To create relative frequency tables in R, you can use two different ways prop.table() function and dplyr package.
The following methods show how you can do it with syntax.
Method 1: Use prop.table() Function
frequency_table <- table(data)
prop.table(frequency_table)
Method 2: Use dplyr Package
library(dplyr)
df %>%
group_by(data) %>%
summarise(count = n()) %>%
mutate(relative_frequency = count / sum(count))
The following examples show how to create relative frequency table in R.
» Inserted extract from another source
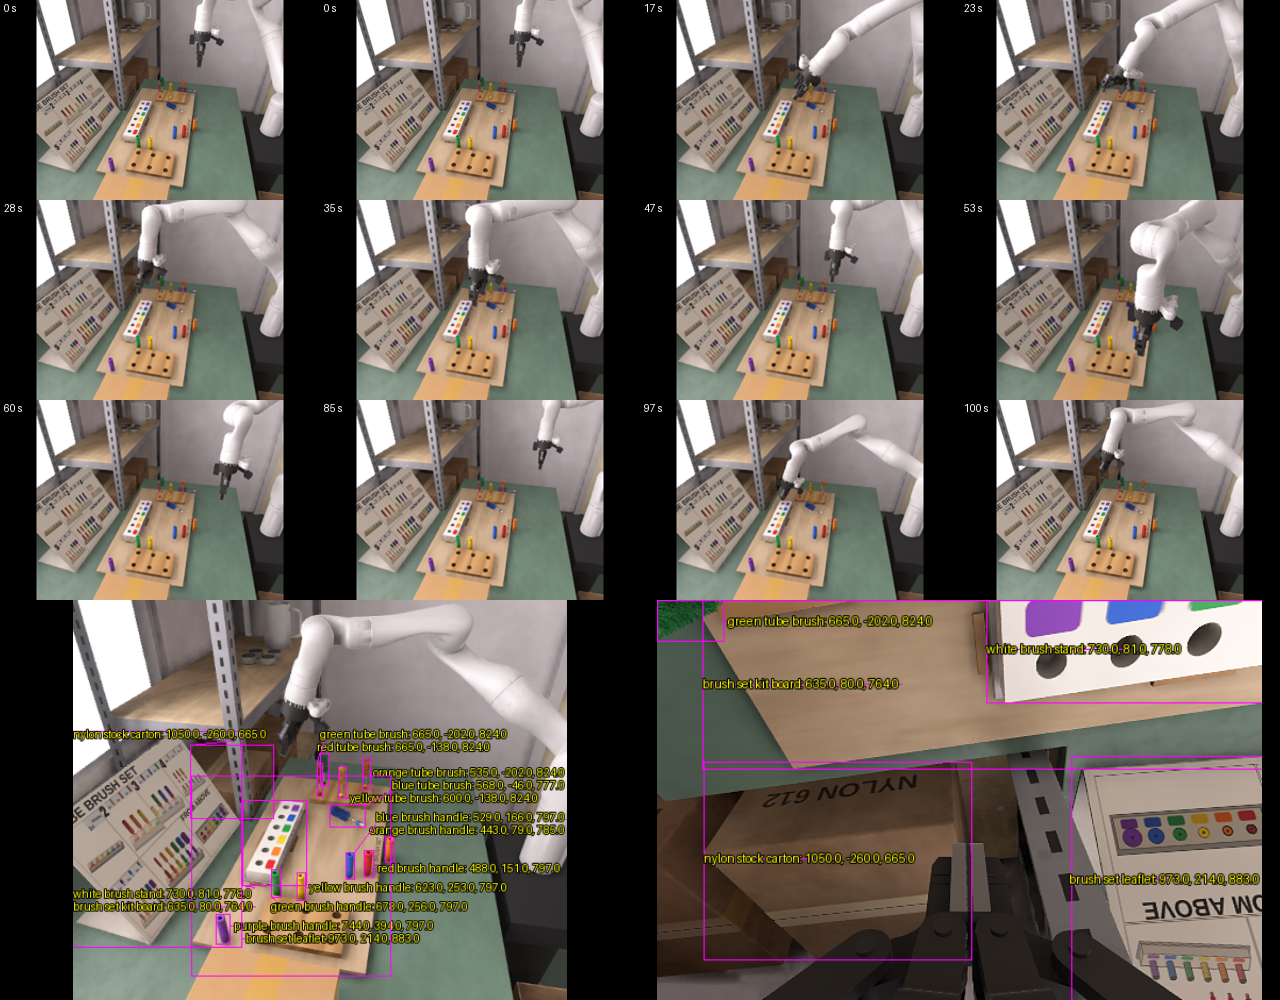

Using prop.table() Function
Let’s see how we can use prop.table() function to create relative frequency table in R:
# Create data frame
df <- data.frame(Machine_name=c("A","B","C","D","E","F","G","H","A","B","A","C","D","B","E","H"),
Pressure=c(12,11,12,13,13,9,12,12,9,8,7,8,12,11,9,8),
Status=c("OK","Suspect","OK","OK","Suspect","Suspect","Suspect","OK","OK","OK","OK","OK","Suspect","Suspect","Suspect","OK"))
# Calculate relative frequency
freq_table <- table(df$Status)
# Calculate relative frequency
prop.table(freq_table)
Output:
OK Suspect
0.5625 0.4375
Here the output shows relative table for Status column of data frame.
Using dplyr Package
Let’s see how we can create relative frequency table using dplyr package in R:
library(dplyr)
# Create data frame
df <- data.frame(Machine_name=c("A","B","C","D","E","F","G","H","A","B","A","C","D","B","E","H"),
Pressure=c(12,11,12,13,13,9,12,12,9,8,7,8,12,11,9,8),
Status=c("OK","Suspect","OK","OK","Suspect","Suspect","Suspect","OK","OK","OK","OK","OK","Suspect","Suspect","Suspect","OK"))
# Calculate relative frequency
r <- df %>%
group_by(Machine_name) %>%
summarise(count = n()) %>%
mutate(relative_frequency = count / sum(count))
# Show print relative frequency
print(r)
Output:
Machine_name count relative_frequency
<chr> <int> <dbl>
1 A 3 0.188
2 B 3 0.188
3 C 2 0.125
4 D 2 0.125
5 E 2 0.125
6 F 1 0.0625
7 G 1 0.0625
8 H 2 0.125
Here the output shows relative frequncy table for Machine_name column of data frame.